Baca Juga: KPK dan Kejagung Didesak Usut Laporan Dugaan Korupsi Mentan SYL

Dia menambahkan pihaknya menghendaki semua kegiatan selalu berdasarkan pada SOP (Standar Operasional Prose­dur), yang mana kegiatannya taat pada ketentuan Perundang-undangan dan tidak korupsi.

“Di sisi lain, kami juga membuka aspirasi masyarakat, seperti membangun Whistle Blowing System (WBS), dan saluran aspirasi lain yang di­kembangkan oleh unit kerja di lingkup Kementan,” tambah Syahrul.

Baca Juga: Hari Anti Korupsi se Dunia, Pemkot Makassar Raih Penghargaan KPK

Semua sistem itu paparnya sengaja dibuat agar mampu mewujudkan transparansi dan akuntabilitas kinerja program kegiatan dan layanan, sekali­gus untuk mendekatkan layan­an pertanian yang bersih, be­bas dari pungli dan gratifikasi.

Sebagaimana diketahui, anggaran Kementan tahun de­pan mencapai 21,83 trilliun ru­piah, meningkat 50 persen dari tahun 2020. Lembaga yang di­pimpin Syahrul itu masuk da­lam 10 lembaga negara dengan anggaran terbesar pada tahun 2021.

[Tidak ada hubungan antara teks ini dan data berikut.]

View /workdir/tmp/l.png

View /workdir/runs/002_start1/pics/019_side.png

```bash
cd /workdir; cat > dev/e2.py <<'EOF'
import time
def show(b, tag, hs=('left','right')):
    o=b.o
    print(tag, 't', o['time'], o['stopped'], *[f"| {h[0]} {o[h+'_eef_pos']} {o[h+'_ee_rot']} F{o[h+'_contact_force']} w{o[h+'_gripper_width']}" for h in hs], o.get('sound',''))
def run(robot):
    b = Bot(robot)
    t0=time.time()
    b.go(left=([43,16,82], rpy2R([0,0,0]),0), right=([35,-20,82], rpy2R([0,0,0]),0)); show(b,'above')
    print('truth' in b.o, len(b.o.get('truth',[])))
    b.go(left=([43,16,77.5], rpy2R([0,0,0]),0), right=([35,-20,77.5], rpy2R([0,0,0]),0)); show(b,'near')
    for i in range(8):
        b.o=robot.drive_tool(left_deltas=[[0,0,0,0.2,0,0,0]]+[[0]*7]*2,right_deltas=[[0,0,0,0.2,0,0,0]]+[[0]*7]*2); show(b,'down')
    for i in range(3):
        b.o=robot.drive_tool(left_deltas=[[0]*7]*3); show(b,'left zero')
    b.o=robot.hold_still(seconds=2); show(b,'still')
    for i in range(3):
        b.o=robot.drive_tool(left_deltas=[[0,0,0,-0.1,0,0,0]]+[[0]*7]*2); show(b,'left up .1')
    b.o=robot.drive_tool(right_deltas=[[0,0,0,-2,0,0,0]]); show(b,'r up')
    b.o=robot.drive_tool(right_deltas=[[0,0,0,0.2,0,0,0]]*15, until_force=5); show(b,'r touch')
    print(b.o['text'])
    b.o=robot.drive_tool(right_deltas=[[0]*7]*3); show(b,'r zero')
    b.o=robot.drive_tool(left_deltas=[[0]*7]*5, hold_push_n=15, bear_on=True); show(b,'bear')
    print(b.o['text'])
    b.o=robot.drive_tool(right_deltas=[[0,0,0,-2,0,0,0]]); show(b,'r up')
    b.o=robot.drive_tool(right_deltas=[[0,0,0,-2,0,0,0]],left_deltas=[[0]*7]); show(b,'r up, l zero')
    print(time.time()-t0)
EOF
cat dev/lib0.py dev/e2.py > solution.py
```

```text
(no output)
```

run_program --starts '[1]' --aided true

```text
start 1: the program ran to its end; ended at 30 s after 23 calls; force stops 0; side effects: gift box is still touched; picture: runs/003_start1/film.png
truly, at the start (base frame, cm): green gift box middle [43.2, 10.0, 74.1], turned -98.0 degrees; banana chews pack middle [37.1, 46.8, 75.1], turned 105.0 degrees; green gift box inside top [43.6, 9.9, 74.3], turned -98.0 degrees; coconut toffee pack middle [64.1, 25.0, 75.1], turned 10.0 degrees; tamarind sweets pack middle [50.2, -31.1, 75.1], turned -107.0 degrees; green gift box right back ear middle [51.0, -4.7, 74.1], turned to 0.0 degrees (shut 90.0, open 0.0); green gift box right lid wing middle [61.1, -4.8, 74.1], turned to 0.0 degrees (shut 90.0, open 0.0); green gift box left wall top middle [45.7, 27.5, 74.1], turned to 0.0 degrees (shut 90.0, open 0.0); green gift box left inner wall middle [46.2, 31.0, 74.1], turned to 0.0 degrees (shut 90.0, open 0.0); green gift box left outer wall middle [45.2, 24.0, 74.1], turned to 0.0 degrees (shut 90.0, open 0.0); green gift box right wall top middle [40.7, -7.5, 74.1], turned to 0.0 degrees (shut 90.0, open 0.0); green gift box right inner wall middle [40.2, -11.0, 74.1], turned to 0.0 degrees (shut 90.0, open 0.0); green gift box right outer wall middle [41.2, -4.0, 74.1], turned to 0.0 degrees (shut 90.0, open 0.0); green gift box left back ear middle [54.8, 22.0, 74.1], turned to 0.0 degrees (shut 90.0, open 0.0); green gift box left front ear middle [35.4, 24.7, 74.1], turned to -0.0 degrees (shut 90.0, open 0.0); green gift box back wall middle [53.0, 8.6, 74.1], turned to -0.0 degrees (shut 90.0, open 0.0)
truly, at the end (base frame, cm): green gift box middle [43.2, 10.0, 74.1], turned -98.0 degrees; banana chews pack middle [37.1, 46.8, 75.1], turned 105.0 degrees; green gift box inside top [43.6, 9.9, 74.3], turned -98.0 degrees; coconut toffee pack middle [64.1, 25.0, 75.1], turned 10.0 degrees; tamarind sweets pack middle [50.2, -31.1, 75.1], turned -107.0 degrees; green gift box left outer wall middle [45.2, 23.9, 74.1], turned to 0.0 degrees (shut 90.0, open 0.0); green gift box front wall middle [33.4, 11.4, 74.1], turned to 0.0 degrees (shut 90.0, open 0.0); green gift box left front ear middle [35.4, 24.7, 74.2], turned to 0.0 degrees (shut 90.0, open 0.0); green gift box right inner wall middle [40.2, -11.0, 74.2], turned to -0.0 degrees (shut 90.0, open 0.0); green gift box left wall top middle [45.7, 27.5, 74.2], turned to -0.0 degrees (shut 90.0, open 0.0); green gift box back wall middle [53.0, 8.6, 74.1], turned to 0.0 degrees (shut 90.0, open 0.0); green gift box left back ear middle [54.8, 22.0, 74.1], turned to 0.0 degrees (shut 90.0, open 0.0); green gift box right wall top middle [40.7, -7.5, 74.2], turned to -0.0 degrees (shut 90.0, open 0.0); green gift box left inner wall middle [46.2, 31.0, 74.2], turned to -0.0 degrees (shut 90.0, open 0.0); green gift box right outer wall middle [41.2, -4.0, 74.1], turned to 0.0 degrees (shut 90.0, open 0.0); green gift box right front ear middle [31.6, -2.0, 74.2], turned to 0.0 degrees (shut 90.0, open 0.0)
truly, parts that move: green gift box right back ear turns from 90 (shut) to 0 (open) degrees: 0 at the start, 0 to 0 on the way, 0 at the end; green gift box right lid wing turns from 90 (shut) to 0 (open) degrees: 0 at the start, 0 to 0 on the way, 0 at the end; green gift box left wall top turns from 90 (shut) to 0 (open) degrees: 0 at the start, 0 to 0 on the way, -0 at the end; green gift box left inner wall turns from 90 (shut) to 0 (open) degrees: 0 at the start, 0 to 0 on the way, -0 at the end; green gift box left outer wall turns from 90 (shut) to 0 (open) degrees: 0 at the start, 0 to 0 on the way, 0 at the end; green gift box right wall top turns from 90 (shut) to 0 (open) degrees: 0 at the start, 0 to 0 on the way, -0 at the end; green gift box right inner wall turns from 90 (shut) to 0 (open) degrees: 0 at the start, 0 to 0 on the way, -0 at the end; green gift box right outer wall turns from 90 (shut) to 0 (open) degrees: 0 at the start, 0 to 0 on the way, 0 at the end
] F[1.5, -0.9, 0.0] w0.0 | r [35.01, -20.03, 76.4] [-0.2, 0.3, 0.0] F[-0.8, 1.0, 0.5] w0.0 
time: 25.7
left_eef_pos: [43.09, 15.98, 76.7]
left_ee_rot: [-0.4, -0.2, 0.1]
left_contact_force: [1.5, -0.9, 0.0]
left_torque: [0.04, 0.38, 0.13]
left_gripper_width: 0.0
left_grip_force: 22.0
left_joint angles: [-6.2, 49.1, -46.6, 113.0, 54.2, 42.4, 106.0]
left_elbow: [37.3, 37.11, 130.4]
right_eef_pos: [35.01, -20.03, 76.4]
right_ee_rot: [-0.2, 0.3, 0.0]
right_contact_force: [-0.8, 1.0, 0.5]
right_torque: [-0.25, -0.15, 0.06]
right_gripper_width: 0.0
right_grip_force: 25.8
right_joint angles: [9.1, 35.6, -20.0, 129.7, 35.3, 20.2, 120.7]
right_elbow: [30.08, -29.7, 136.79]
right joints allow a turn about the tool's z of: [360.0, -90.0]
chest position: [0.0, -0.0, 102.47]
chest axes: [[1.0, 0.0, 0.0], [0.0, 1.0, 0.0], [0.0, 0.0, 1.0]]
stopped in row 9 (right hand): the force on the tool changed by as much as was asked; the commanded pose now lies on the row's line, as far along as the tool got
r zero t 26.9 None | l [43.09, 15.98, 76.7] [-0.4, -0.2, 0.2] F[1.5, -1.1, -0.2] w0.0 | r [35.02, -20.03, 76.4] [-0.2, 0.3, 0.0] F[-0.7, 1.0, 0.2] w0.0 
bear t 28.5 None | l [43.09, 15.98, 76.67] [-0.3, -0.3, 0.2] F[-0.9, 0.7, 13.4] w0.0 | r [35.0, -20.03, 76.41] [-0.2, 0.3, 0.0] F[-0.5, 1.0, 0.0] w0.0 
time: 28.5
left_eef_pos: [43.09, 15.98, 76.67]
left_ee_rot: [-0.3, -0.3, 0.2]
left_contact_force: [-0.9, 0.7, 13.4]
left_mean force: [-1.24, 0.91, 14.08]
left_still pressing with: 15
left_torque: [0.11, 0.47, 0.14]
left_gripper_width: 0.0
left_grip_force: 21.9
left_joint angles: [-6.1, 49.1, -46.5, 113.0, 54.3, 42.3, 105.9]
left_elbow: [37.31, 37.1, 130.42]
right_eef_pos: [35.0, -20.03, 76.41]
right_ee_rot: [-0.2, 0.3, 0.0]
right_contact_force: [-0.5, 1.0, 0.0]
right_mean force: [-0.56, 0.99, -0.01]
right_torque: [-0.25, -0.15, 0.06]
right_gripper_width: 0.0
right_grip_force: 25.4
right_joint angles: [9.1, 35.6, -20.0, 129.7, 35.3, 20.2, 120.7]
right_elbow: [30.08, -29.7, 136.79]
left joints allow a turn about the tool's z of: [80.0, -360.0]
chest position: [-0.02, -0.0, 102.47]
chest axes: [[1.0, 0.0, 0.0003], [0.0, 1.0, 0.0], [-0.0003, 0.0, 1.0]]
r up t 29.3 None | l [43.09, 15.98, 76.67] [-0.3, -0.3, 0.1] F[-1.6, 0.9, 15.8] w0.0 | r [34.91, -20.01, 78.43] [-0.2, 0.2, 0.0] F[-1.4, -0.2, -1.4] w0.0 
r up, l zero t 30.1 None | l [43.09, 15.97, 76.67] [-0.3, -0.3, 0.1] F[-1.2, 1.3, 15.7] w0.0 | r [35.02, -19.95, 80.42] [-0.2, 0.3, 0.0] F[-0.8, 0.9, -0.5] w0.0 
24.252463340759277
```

Baca Juga: KPK Percayakan Nurdin Abdullah Berikan Perspektif Soal Pemberantasan Korupsi

Deputi Pengawasan Inter­nal dan Pengaduan Masyara­kat KPK, Herry Muryanto akhir pekan lalu mengatakan, pen­cegahan korupsi wajib dilaku­kan mengingat tantangan ke depan diperkirakan jauh lebih sulit, terutama dalam memba­ngun perkembangan kemaju­an Indonesia khususnya pada sektor pertanian.

Apalagi, kata Herry, ang­garan yang diberikan negara memiliki nilai yang cukup be­sar dan harus dipergunakan sebaik mungkin untuk meng­akomodir kepentingan masya­rakat.

“Godaan pasti banyak dari semua sisi. Oleh karena itu saya setuju dengan perkataan pak Menteri (Syahrul) bahwa inilah momentum kita untuk bisa meningkatkan kesadaran tindakan anti korupsi,” kata Herry.

Baca Juga: Jaksa Agung Sebut Dua Calon Tersangka Kasus Dugaan Korupsi Asabri

Menurut Herry, banyaknya pejabat negara yang terjerat korupsi lebih disebabkan ka­rena tidak bisa menahan go­daan yang terus terjadi setiap detiknya. Padahal tidak sedi­kit juga banyak prestasi bagus yang diraihnya, tetapi semua sirna karena tidak bisa mena­han godaan.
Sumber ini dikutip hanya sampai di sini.